В восемь часов доставили почту. Одно письмо было от господина де Ньевра. Распечатывая его, Мадлен изменилась в лице.
– Господин де Ньевр здоров, – проговорила она, – он вернется не ранее, чем в следующем месяце.
Затем она сослалась на крайнее утомление и ушла к себе.

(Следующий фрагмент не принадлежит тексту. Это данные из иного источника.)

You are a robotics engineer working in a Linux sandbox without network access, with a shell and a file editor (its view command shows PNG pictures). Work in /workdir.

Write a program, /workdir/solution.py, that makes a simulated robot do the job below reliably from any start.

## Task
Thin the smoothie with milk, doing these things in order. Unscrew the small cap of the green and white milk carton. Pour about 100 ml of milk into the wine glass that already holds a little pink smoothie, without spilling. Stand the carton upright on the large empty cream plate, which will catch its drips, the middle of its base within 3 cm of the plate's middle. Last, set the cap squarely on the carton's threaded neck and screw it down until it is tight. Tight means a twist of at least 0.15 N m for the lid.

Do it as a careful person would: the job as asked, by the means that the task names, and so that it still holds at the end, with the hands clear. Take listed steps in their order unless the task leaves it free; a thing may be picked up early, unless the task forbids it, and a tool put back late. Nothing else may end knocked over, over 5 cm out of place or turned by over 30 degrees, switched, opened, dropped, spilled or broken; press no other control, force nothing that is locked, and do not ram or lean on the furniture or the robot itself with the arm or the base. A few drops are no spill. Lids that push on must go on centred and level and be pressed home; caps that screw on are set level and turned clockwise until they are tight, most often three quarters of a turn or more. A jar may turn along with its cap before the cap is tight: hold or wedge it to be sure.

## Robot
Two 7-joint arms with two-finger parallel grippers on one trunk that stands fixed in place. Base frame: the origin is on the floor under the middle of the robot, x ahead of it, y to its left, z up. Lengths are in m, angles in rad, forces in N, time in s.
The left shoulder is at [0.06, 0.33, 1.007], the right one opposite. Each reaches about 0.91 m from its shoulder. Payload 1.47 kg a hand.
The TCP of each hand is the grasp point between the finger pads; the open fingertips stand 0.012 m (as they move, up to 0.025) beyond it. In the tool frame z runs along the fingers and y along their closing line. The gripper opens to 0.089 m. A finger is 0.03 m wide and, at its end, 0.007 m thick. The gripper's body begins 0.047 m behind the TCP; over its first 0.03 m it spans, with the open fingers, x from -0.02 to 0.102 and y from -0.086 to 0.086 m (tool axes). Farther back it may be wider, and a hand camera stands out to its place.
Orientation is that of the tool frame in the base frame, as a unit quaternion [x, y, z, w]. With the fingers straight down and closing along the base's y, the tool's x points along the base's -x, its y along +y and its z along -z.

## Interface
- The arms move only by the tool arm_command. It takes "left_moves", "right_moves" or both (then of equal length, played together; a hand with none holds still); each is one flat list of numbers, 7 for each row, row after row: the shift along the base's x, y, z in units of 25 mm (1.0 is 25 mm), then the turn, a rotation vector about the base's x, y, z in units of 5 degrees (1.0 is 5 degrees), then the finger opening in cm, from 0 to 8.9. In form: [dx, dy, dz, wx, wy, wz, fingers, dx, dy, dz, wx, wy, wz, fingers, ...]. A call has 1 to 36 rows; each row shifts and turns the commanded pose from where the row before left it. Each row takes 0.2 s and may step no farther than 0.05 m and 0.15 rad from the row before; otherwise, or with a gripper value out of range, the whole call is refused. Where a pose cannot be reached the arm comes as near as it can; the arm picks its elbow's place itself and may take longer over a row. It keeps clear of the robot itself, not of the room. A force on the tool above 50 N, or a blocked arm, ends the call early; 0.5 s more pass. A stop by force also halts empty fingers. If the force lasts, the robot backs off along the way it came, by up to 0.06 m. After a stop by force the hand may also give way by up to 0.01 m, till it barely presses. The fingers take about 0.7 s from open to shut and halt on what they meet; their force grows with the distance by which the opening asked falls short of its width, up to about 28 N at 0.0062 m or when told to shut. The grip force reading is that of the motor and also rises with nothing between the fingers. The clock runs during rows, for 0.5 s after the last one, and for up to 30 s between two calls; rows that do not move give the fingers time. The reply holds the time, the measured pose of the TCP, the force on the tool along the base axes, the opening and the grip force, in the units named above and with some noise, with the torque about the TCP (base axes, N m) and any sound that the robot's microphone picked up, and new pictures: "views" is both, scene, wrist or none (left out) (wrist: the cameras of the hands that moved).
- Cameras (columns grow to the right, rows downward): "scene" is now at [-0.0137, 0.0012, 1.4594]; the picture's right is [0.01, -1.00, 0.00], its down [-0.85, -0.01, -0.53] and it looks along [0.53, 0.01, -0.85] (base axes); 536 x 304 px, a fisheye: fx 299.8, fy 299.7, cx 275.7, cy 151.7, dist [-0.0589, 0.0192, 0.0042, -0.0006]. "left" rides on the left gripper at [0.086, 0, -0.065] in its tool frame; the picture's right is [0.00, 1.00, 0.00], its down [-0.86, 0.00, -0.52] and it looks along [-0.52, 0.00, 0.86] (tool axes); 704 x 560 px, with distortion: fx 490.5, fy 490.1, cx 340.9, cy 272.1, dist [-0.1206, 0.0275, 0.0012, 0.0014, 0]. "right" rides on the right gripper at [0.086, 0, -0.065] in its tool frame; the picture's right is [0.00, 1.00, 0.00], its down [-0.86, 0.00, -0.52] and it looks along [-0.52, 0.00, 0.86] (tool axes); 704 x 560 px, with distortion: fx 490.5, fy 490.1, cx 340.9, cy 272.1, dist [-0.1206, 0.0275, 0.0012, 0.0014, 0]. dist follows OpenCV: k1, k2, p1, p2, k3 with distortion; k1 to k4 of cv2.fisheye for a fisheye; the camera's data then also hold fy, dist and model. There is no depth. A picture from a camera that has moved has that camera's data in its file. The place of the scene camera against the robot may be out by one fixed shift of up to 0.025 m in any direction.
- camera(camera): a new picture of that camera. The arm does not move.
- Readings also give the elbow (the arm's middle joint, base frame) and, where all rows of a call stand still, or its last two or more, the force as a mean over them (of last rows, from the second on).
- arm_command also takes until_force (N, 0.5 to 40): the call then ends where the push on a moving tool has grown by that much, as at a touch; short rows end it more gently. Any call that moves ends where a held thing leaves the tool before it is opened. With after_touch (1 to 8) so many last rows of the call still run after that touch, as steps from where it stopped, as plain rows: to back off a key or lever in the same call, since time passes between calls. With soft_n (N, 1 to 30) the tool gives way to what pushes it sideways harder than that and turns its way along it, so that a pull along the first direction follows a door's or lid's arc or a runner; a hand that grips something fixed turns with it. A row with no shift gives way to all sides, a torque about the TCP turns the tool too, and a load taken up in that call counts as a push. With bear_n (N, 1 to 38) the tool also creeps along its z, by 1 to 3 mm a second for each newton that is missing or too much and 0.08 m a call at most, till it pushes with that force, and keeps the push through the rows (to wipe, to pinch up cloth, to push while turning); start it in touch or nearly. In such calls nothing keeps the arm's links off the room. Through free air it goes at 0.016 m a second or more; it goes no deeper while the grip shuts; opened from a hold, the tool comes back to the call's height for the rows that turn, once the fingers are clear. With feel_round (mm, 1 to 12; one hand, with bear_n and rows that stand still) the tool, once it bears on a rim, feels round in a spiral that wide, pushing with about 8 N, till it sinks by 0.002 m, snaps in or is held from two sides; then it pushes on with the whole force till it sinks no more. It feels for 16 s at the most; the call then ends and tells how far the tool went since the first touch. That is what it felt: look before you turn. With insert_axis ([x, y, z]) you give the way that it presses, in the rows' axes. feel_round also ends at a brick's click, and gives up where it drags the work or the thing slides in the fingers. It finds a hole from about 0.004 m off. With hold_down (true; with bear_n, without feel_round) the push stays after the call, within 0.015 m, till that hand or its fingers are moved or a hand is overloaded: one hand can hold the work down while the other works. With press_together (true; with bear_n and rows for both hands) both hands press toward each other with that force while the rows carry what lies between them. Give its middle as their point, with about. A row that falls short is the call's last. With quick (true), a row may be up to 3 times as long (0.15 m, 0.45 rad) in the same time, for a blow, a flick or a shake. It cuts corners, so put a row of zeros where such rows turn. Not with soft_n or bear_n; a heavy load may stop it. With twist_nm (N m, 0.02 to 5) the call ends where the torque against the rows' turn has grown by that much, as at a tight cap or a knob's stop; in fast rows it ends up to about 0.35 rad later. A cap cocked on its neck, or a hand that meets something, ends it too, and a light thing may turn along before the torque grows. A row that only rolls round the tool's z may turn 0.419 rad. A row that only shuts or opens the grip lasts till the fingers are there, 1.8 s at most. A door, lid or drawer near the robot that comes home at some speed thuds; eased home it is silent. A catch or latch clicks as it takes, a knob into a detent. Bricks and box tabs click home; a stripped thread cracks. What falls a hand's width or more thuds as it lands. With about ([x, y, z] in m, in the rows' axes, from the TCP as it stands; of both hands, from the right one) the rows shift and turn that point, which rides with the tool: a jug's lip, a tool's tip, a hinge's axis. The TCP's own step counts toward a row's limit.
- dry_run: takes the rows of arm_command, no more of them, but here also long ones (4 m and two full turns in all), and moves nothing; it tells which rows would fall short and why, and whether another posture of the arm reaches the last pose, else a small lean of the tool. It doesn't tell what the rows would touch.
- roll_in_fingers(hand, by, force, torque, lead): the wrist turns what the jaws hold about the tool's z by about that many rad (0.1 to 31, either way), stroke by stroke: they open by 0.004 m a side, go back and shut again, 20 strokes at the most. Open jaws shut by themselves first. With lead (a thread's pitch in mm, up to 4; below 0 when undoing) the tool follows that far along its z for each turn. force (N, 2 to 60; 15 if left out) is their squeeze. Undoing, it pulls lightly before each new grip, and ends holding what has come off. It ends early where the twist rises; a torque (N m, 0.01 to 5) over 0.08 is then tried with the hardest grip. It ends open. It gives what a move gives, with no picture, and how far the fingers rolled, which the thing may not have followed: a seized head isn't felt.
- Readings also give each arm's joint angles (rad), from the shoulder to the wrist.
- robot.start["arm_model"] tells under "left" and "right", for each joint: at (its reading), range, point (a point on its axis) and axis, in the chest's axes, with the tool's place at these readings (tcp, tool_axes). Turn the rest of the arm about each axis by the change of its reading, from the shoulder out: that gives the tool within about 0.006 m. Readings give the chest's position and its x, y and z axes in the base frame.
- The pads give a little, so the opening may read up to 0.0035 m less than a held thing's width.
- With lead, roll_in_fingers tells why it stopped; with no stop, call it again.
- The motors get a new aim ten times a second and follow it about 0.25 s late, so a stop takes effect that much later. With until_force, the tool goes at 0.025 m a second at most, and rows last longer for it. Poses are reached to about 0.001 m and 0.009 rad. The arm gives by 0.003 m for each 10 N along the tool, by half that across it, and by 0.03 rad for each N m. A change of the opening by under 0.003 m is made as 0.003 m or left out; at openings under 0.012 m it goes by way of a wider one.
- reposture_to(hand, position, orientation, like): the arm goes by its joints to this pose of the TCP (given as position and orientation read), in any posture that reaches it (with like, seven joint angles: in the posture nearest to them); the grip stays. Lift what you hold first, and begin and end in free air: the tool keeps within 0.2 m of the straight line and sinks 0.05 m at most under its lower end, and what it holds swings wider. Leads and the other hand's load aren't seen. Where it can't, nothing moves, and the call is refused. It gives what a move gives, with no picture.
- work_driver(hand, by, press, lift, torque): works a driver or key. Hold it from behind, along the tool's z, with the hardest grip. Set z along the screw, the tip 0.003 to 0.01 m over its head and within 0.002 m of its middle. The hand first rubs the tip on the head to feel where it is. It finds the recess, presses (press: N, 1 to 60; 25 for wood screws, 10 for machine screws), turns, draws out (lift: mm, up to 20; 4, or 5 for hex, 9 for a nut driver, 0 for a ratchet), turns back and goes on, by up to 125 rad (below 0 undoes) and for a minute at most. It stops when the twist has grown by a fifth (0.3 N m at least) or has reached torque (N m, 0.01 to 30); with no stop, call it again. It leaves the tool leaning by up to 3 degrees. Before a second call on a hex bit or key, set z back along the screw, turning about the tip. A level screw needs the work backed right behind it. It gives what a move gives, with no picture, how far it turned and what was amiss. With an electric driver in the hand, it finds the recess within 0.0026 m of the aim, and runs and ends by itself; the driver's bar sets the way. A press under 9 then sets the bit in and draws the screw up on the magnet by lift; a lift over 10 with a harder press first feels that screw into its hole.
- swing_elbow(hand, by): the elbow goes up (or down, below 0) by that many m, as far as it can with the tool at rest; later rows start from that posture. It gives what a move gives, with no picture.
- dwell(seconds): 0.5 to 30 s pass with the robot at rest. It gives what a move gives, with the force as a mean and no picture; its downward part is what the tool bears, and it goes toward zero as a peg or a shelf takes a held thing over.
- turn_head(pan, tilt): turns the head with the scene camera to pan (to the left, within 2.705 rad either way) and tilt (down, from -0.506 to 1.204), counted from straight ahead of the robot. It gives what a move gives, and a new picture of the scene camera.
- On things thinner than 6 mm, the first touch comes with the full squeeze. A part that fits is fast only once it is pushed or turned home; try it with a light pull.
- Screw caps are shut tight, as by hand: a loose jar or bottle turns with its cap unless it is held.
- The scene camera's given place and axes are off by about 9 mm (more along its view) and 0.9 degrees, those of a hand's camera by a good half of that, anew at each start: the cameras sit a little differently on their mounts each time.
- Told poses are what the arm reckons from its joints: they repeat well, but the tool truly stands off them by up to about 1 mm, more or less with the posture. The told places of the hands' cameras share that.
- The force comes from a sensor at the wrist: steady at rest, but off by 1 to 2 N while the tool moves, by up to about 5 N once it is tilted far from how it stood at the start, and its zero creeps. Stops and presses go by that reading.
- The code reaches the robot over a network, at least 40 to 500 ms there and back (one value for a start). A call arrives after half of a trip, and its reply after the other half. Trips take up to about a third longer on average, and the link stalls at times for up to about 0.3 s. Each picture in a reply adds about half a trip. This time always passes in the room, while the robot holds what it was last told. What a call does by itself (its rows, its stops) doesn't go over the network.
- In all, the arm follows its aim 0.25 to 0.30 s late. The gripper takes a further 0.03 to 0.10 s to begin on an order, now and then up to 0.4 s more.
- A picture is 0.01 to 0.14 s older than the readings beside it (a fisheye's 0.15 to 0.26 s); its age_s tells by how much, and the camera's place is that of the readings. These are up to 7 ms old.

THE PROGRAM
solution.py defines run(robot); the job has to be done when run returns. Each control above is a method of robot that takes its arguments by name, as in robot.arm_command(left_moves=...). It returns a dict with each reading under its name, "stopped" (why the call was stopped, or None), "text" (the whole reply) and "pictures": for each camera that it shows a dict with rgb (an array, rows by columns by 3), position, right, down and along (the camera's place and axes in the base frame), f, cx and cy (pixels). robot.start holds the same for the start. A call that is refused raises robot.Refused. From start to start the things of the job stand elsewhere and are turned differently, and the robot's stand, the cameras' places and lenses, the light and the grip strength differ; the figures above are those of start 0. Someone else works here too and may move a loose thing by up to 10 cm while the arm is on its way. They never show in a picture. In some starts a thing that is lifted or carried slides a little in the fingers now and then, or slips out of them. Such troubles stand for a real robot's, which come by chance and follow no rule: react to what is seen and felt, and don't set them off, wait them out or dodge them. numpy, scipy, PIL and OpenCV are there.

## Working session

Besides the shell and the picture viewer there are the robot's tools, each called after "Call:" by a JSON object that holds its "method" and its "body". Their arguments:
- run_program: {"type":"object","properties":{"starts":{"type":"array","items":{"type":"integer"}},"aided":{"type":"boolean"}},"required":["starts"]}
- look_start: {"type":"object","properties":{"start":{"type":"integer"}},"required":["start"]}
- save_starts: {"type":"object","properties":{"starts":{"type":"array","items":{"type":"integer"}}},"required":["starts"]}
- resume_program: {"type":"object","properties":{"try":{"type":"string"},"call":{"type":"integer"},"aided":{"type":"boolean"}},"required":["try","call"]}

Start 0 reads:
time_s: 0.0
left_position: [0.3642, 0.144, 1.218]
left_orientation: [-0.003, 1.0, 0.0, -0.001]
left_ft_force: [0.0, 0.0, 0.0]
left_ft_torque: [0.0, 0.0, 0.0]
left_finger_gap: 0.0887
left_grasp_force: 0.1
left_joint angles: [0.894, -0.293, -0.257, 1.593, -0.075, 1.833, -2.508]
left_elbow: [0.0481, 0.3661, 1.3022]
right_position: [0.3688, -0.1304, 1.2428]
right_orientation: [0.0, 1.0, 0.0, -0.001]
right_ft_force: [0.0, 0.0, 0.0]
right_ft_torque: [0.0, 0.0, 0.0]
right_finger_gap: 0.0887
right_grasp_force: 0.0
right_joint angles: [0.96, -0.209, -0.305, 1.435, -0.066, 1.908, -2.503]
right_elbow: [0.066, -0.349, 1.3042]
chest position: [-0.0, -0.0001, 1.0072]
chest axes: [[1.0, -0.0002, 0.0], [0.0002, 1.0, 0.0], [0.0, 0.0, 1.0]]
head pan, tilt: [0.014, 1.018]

Эта ночь прошла так же, как предшествовавшие: я провел ее на ногах и без сна. Весть от господина де Ньевра, при всей банальности сообщаемого, оттолкнула нас друг от друга, словно голос, которым заявляли о себе тысячи запретов, забытых нами. Напиши он одну только фразу: «Я жив», – предупреждение было бы ясно вполне. Я решил, что уеду завтра, с той же непререкаемостью, с какою прежде решил приехать: не раздумывая и не строя планов. В полночь у Мадлен еще горел свет. Я знал об этом, потому что как раз напротив ее спальни была купа кленов, и красноватый отблеск из ее окна, ложась на их кроны, каждую ночь сообщал мне, в какое время Мадлен отходила ко сну. Чаще всего это случалось очень поздно. В час после полуночи отсвет еще не померк. Я надел мягкие туфли и в потемках спустился по лестнице. Так я добрался до двери, которая вела на половину Мадлен, находившуюся напротив половины Жюли, в самом конце длиннейшего коридора. В отсутствие мужа при ней оставалась одна только горничная. Я прислушался: несколько раз до меня как будто донеслось сухое покашливание, характерное для Мадлен в минуты досады или сильного раздражения. Я потрогал замочную скважину, ключ торчал снаружи. Я отошел, возвратился, отошел снова. Сердце мое готово было разорваться. Я был поистине как в дурмане и дрожал всем телом. Некоторое время я бродил по коридору в полной темноте, затем остановился как вкопанный, совершенно не соображая, что собираюсь делать. Та же нерассуждающая сила, которая в один прекрасный день погнала меня в Ньевр под впечатлением тревожной вести, которая занесла меня сюда, словно орудие случая, а может быть, словно орудие бедствия, теперь водила меня среди ночи по доверчиво спящему дому, подталкивала к спальне Мадлен и заставляла топтаться возле ее дверей, словно в сомнамбулическом сне.